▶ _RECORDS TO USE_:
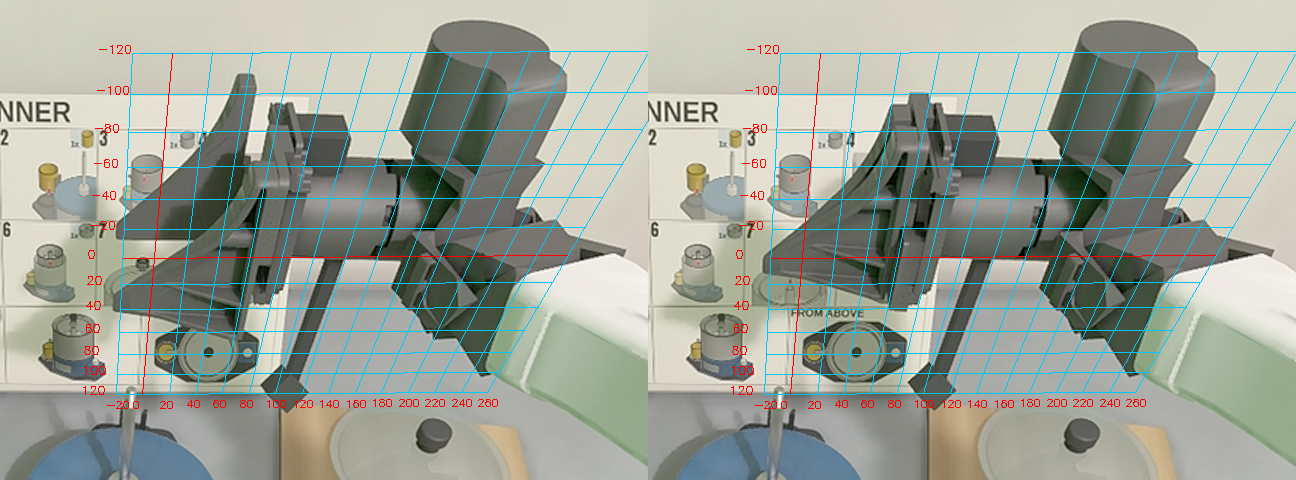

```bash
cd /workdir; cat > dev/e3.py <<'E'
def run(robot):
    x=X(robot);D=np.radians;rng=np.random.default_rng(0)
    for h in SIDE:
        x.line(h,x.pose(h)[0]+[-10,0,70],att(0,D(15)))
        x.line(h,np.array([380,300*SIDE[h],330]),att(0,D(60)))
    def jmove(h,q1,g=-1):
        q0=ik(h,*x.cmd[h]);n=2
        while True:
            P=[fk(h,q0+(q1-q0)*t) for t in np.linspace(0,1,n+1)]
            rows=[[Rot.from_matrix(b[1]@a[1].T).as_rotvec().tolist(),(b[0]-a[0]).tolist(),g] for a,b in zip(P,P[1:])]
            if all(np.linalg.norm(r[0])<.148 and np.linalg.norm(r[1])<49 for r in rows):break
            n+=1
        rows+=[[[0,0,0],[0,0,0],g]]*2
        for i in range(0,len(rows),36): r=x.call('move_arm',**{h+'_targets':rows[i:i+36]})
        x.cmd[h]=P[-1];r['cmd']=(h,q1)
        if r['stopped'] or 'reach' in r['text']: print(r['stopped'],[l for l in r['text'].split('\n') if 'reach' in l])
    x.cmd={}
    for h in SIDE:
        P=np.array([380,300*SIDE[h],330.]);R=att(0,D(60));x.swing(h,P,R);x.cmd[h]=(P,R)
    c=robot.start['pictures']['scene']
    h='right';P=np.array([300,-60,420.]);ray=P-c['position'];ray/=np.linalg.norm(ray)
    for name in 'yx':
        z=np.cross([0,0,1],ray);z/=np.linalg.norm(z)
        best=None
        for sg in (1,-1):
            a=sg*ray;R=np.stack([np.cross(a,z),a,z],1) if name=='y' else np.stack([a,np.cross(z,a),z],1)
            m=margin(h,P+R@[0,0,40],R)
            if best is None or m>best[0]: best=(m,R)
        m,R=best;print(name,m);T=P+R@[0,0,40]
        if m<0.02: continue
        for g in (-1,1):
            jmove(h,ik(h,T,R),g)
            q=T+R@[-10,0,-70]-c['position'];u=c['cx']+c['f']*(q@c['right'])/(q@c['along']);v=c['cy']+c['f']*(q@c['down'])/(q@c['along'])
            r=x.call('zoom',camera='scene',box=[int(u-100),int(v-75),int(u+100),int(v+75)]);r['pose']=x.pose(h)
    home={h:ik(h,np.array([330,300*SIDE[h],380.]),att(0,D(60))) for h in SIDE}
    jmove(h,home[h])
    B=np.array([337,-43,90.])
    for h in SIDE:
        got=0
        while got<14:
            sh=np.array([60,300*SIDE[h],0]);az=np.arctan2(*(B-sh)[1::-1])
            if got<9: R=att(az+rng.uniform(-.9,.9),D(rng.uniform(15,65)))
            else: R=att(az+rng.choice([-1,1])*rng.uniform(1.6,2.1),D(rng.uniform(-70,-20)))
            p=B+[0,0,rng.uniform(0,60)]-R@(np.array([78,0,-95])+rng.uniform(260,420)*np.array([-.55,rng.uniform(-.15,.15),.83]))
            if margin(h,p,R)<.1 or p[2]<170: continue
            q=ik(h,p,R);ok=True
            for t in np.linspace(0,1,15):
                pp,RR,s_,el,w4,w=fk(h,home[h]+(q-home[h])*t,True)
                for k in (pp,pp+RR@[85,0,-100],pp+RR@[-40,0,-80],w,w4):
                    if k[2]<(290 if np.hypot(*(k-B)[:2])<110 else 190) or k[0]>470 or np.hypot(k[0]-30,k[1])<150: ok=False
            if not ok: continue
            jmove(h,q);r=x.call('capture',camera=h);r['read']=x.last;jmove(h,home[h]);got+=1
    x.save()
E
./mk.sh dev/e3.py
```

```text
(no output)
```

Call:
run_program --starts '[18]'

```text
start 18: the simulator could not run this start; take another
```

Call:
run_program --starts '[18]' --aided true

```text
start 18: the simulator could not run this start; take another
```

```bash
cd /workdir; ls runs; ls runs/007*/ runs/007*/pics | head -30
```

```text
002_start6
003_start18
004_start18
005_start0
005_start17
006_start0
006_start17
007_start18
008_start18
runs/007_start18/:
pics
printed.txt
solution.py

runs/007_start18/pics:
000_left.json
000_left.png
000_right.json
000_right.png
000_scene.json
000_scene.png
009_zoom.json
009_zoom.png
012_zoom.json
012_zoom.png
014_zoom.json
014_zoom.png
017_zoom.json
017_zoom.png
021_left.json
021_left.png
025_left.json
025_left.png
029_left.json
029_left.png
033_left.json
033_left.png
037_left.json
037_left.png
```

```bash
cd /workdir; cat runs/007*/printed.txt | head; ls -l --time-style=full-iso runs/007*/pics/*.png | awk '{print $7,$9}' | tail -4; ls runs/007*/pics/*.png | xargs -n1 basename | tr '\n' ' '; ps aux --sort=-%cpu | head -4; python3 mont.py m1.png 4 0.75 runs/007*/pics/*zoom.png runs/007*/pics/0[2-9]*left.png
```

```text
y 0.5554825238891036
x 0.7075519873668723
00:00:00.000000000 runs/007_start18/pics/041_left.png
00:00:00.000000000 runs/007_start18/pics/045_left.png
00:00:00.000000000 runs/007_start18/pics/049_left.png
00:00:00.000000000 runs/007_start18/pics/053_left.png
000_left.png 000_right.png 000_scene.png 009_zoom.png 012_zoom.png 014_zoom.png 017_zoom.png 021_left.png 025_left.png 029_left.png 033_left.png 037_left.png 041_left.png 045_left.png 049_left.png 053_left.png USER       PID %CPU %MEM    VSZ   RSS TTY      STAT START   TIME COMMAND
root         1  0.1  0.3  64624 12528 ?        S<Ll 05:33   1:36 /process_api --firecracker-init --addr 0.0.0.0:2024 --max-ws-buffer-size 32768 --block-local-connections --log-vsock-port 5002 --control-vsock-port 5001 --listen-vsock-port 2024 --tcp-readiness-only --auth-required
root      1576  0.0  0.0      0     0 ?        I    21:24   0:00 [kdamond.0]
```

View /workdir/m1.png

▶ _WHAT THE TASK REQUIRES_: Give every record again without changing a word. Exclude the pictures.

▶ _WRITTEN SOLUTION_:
```bash
cd /workdir; cat > dev/e3.py <<'E'
def run(robot):
    x=X(robot);D=np.radians;rng=np.random.default_rng(0)
    for h in SIDE:
        x.line(h,x.pose(h)[0]+[-10,0,70],att(0,D(15)))
        x.line(h,np.array([380,300*SIDE[h],330]),att(0,D(60)))
    def jmove(h,q1,g=-1):
        q0=ik(h,*x.cmd[h]);n=2
        while True:
            P=[fk(h,q0+(q1-q0)*t) for t in np.linspace(0,1,n+1)]
            rows=[[Rot.from_matrix(b[1]@a[1].T).as_rotvec().tolist(),(b[0]-a[0]).tolist(),g] for a,b in zip(P,P[1:])]
            if all(np.linalg.norm(r[0])<.148 and np.linalg.norm(r[1])<49 for r in rows):break
            n+=1
        rows+=[[[0,0,0],[0,0,0],g]]*2
        for i in range(0,len(rows),36): r=x.call('move_arm',**{h+'_targets':rows[i:i+36]})
        x.cmd[h]=P[-1];r['cmd']=(h,q1)
        if r['stopped'] or 'reach' in r['text']: print(r['stopped'],[l for l in r['text'].split('\n') if 'reach' in l])
    x.cmd={}
    for h in SIDE:
        P=np.array([380,300*SIDE[h],330.]);R=att(0,D(60));x.swing(h,P,R);x.cmd[h]=(P,R)
    c=robot.start['pictures']['scene']
    h='right';P=np.array([300,-60,420.]);ray=P-c['position'];ray/=np.linalg.norm(ray)
    for name in 'yx':
        z=np.cross([0,0,1],ray);z/=np.linalg.norm(z)
        best=None
        for sg in (1,-1):
            a=sg*ray;R=np.stack([np.cross(a,z),a,z],1) if name=='y' else np.stack([a,np.cross(z,a),z],1)
            m=margin(h,P+R@[0,0,40],R)
            if best is None or m>best[0]: best=(m,R)
        m,R=best;print(name,m);T=P+R@[0,0,40]
        if m<0.02: continue
        for g in (-1,1):
            jmove(h,ik(h,T,R),g)
            q=T+R@[-10,0,-70]-c['position'];u=c['cx']+c['f']*(q@c['right'])/(q@c['along']);v=c['cy']+c['f']*(q@c['down'])/(q@c['along'])
            r=x.call('zoom',camera='scene',box=[int(u-100),int(v-75),int(u+100),int(v+75)]);r['pose']=x.pose(h)
    home={h:ik(h,np.array([330,300*SIDE[h],380.]),att(0,D(60))) for h in SIDE}
    jmove(h,home[h])
    B=np.array([337,-43,90.])
    for h in SIDE:
        got=0
        while got<14:
            sh=np.array([60,300*SIDE[h],0]);az=np.arctan2(*(B-sh)[1::-1])
            if got<9: R=att(az+rng.uniform(-.9,.9),D(rng.uniform(15,65)))
            else: R=att(az+rng.choice([-1,1])*rng.uniform(1.6,2.1),D(rng.uniform(-70,-20)))
            p=B+[0,0,rng.uniform(0,60)]-R@(np.array([78,0,-95])+rng.uniform(260,420)*np.array([-.55,rng.uniform(-.15,.15),.83]))
            if margin(h,p,R)<.1 or p[2]<170: continue
            q=ik(h,p,R);ok=True
            for t in np.linspace(0,1,15):
                pp,RR,s_,el,w4,w=fk(h,home[h]+(q-home[h])*t,True)
                for k in (pp,pp+RR@[85,0,-100],pp+RR@[-40,0,-80],w,w4):
                    if k[2]<(290 if np.hypot(*(k-B)[:2])<110 else 190) or k[0]>470 or np.hypot(k[0]-30,k[1])<150: ok=False
            if not ok: continue
            jmove(h,q);r=x.call('capture',camera=h);r['read']=x.last;jmove(h,home[h]);got+=1
    x.save()
E
./mk.sh dev/e3.py
```

```text
(no output)
```

Call:
run_program --starts '[18]'

```text
start 18: the simulator could not run this start; take another
```

Call:
run_program --starts '[18]' --aided true

```text
start 18: the simulator could not run this start; take another
```

```bash
cd /workdir; ls runs; ls runs/007*/ runs/007*/pics | head -30
```

```text
002_start6
003_start18
004_start18
005_start0
005_start17
006_start0
006_start17
007_start18
008_start18
runs/007_start18/:
pics
printed.txt
solution.py

runs/007_start18/pics:
000_left.json
000_left.png
000_right.json
000_right.png
000_scene.json
000_scene.png
009_zoom.json
009_zoom.png
012_zoom.json
012_zoom.png
014_zoom.json
014_zoom.png
017_zoom.json
017_zoom.png
021_left.json
021_left.png
025_left.json
025_left.png
029_left.json
029_left.png
033_left.json
033_left.png
037_left.json
037_left.png
```

```bash
cd /workdir; cat runs/007*/printed.txt | head; ls -l --time-style=full-iso runs/007*/pics/*.png | awk '{print $7,$9}' | tail -4; ls runs/007*/pics/*.png | xargs -n1 basename | tr '\n' ' '; ps aux --sort=-%cpu | head -4; python3 mont.py m1.png 4 0.75 runs/007*/pics/*zoom.png runs/007*/pics/0[2-9]*left.png
```

```text
y 0.5554825238891036
x 0.7075519873668723
00:00:00.000000000 runs/007_start18/pics/041_left.png
00:00:00.000000000 runs/007_start18/pics/045_left.png
00:00:00.000000000 runs/007_start18/pics/049_left.png
00:00:00.000000000 runs/007_start18/pics/053_left.png
000_left.png 000_right.png 000_scene.png 009_zoom.png 012_zoom.png 014_zoom.png 017_zoom.png 021_left.png 025_left.png 029_left.png 033_left.png 037_left.png 041_left.png 045_left.png 049_left.png 053_left.png USER       PID %CPU %MEM    VSZ   RSS TTY      STAT START   TIME COMMAND
root         1  0.1  0.3  64624 12528 ?        S<Ll 05:33   1:36 /process_api --firecracker-init --addr 0.0.0.0:2024 --max-ws-buffer-size 32768 --block-local-connections --log-vsock-port 5002 --control-vsock-port 5001 --listen-vsock-port 2024 --tcp-readiness-only --auth-required
root      1576  0.0  0.0      0     0 ?        I    21:24   0:00 [kdamond.0]
```

View /workdir/m1.png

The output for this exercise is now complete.